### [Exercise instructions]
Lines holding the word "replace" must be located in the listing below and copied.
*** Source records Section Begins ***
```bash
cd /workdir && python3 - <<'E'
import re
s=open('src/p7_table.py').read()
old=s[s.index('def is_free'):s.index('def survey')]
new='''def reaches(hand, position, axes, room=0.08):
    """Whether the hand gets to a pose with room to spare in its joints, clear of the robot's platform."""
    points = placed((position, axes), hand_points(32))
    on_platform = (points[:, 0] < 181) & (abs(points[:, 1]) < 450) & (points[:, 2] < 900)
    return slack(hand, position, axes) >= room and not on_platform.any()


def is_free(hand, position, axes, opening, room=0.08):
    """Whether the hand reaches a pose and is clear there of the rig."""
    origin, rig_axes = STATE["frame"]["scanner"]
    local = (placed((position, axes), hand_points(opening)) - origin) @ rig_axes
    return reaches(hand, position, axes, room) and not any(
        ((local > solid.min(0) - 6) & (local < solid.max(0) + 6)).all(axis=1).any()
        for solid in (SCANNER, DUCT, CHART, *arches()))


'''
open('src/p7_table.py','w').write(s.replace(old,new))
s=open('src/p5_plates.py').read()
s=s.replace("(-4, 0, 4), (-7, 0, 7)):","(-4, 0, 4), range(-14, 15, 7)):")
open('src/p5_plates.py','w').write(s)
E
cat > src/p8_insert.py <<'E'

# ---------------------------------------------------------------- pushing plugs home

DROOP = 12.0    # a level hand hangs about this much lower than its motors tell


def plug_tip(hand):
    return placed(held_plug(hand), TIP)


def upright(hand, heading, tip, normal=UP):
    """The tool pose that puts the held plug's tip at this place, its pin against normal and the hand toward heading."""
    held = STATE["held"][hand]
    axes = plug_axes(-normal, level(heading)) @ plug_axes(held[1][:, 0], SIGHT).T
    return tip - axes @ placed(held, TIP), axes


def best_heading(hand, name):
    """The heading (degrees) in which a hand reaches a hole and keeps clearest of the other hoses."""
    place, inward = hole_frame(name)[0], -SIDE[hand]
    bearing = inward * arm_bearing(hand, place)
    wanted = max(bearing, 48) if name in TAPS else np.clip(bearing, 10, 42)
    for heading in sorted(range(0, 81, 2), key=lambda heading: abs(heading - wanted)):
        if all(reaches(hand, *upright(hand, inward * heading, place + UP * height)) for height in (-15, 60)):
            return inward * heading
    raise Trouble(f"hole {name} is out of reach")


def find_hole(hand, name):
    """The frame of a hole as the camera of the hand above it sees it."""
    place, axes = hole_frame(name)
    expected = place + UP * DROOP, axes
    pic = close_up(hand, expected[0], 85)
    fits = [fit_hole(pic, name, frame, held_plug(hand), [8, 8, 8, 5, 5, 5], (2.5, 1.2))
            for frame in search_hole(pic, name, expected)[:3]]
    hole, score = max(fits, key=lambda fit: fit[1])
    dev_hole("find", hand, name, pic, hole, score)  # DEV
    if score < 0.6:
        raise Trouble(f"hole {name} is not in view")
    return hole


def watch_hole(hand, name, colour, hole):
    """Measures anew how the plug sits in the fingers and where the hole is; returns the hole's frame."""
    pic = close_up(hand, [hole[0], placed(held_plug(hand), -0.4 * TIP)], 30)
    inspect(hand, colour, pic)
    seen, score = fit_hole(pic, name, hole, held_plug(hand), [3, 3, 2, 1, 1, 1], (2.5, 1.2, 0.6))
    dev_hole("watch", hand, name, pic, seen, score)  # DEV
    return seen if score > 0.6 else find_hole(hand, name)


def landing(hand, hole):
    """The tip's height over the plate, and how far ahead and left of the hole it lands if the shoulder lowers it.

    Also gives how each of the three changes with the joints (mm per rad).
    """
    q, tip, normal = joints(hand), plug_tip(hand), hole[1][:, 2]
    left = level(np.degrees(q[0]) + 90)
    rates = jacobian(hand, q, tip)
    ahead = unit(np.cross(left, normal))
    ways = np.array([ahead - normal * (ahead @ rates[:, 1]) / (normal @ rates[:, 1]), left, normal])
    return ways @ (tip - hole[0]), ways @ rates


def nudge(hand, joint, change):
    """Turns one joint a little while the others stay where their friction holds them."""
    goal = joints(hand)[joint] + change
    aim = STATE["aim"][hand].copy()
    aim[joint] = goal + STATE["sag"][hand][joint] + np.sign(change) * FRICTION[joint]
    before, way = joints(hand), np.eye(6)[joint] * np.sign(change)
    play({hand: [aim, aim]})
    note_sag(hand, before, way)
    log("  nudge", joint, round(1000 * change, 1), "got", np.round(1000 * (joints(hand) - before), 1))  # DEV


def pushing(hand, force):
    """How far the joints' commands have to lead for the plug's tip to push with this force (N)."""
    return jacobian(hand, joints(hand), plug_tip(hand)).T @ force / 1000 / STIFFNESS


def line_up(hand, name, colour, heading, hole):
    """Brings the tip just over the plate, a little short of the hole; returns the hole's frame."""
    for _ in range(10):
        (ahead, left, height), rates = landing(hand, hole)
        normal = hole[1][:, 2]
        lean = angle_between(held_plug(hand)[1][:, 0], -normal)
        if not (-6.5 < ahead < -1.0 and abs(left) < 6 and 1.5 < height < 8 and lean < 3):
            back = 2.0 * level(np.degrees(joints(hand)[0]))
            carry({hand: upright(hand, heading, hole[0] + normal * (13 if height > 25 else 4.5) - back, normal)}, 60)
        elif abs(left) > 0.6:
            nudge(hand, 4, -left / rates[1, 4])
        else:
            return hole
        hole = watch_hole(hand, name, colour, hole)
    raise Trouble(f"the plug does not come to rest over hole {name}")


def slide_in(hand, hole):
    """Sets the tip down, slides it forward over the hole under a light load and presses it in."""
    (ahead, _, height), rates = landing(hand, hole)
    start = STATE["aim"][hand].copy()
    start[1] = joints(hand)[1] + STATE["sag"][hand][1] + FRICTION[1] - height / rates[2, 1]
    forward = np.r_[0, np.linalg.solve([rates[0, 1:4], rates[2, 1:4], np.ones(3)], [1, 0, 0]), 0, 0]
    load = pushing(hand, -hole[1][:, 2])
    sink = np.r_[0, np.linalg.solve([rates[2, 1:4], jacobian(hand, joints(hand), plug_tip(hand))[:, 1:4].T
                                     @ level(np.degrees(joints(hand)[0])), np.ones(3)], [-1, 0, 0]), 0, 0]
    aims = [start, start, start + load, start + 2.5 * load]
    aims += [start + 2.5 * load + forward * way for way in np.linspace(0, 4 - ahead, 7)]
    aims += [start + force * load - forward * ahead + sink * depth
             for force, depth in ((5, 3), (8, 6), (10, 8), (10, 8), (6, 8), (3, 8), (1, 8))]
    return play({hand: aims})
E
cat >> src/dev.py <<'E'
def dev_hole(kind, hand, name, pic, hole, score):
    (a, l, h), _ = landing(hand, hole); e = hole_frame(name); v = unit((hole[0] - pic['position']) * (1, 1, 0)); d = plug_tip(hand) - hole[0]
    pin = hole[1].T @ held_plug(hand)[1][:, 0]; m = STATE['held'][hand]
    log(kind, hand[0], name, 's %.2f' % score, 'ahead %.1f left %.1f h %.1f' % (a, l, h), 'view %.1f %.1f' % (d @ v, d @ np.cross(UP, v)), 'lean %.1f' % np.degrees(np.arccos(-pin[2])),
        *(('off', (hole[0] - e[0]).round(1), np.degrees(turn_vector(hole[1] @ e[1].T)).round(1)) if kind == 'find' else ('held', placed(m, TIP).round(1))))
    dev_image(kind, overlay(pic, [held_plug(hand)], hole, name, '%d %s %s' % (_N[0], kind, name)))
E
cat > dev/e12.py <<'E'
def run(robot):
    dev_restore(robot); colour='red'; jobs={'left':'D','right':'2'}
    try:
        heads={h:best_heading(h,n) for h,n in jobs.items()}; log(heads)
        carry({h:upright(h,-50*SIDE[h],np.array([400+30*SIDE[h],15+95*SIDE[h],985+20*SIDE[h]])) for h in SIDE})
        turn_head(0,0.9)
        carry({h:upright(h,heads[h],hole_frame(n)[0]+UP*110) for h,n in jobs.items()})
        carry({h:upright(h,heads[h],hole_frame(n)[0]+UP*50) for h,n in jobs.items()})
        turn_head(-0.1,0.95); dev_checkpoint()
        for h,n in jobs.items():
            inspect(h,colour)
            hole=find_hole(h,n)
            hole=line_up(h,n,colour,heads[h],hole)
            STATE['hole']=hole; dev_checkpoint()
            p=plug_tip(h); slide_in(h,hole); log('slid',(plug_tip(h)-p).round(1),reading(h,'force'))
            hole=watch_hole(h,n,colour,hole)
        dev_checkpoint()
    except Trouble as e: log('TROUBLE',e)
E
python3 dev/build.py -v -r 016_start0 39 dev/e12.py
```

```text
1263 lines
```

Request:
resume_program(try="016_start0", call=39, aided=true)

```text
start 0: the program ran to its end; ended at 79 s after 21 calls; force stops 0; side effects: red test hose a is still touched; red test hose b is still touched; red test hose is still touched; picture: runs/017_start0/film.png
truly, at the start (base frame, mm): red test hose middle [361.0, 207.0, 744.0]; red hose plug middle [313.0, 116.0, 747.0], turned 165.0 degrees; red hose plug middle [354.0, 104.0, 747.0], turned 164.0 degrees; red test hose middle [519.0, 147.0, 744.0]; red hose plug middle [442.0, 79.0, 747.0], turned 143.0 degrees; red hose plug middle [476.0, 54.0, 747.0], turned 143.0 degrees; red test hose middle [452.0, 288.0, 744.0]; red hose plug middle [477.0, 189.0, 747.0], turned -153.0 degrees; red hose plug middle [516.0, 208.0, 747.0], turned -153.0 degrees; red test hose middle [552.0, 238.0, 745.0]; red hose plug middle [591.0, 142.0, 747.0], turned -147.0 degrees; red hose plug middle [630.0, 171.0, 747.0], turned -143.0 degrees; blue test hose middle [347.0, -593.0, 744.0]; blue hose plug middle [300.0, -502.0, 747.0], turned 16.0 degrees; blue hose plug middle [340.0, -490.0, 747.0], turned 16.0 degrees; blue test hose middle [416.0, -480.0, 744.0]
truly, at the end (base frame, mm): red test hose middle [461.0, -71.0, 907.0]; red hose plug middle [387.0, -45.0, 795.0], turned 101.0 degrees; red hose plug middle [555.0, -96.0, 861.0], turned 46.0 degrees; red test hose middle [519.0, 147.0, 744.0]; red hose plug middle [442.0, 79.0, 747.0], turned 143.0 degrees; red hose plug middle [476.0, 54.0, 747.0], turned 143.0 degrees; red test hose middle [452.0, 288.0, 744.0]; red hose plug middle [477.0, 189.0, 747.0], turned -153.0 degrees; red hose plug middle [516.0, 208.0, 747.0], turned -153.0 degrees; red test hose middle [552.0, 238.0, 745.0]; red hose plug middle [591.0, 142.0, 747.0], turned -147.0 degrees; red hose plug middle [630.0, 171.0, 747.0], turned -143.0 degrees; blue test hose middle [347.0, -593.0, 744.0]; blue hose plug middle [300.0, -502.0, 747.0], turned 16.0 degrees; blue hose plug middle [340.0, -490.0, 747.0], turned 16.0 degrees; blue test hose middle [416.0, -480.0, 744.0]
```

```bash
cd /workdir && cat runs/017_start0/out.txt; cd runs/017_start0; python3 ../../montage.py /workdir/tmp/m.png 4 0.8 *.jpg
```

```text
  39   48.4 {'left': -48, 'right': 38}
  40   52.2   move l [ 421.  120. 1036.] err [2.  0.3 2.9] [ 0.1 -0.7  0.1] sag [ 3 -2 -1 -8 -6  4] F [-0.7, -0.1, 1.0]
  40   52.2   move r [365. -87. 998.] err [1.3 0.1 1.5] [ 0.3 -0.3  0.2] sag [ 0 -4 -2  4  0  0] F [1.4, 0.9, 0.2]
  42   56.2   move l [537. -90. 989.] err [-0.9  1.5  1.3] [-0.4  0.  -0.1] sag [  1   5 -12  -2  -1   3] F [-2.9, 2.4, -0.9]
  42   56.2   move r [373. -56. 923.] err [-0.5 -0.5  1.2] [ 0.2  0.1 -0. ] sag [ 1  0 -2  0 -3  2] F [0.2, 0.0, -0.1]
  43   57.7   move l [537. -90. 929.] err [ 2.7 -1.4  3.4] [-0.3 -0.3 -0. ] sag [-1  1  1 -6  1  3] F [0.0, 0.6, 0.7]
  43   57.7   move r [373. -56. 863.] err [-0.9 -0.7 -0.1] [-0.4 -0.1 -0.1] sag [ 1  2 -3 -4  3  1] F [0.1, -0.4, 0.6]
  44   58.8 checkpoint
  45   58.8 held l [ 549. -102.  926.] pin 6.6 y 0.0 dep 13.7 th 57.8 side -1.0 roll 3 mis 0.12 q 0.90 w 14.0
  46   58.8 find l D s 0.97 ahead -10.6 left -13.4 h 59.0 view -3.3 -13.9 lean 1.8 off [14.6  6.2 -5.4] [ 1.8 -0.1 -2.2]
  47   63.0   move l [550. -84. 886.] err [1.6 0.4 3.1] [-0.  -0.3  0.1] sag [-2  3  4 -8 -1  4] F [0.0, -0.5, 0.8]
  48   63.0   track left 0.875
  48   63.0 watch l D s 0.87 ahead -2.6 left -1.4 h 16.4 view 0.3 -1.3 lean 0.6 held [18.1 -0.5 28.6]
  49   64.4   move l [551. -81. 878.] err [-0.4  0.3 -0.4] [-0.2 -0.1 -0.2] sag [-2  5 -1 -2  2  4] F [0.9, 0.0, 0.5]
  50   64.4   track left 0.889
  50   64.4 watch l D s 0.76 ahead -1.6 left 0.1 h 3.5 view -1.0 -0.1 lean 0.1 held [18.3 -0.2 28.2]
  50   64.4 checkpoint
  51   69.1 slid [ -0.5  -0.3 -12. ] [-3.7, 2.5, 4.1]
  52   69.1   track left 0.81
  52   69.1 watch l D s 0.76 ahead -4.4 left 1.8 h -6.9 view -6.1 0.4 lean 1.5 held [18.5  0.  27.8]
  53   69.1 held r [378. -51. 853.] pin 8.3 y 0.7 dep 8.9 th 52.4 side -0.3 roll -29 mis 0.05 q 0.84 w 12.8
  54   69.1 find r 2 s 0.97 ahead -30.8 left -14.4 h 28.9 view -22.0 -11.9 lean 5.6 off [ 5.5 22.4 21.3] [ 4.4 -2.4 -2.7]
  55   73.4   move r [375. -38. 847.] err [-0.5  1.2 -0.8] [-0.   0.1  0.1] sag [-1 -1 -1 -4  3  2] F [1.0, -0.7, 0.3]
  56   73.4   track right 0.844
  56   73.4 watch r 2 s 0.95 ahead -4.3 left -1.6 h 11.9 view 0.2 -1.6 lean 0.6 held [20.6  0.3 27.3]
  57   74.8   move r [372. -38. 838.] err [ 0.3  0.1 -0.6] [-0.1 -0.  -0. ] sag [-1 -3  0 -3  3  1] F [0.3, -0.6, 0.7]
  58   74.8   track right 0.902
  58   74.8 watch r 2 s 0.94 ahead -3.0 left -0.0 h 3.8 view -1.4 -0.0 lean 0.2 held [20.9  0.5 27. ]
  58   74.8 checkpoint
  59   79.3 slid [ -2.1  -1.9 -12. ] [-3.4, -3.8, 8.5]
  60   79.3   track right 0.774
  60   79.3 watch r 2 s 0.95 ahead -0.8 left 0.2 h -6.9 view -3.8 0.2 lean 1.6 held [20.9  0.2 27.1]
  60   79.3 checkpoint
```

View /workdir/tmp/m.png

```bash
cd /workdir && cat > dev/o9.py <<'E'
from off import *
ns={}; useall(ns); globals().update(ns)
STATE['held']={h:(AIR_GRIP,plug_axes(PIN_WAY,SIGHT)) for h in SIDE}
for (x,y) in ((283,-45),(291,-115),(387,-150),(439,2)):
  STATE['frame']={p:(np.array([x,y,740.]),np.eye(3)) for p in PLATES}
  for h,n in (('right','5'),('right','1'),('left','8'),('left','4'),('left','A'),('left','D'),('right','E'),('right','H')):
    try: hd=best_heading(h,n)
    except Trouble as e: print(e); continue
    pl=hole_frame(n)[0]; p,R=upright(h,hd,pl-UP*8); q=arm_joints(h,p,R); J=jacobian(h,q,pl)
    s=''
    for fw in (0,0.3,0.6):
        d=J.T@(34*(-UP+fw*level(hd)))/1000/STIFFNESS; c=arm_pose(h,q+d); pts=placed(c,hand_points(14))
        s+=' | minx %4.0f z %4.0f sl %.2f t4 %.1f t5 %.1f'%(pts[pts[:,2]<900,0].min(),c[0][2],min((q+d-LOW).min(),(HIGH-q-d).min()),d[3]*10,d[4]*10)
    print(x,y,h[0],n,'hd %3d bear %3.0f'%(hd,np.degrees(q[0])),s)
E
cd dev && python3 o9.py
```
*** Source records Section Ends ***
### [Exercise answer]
open('src/p7_table.py','w').write(s.replace(old,new))
s=s.replace("(-4, 0, 4), (-7, 0, 7)):","(-4, 0, 4), range(-14, 15, 7)):")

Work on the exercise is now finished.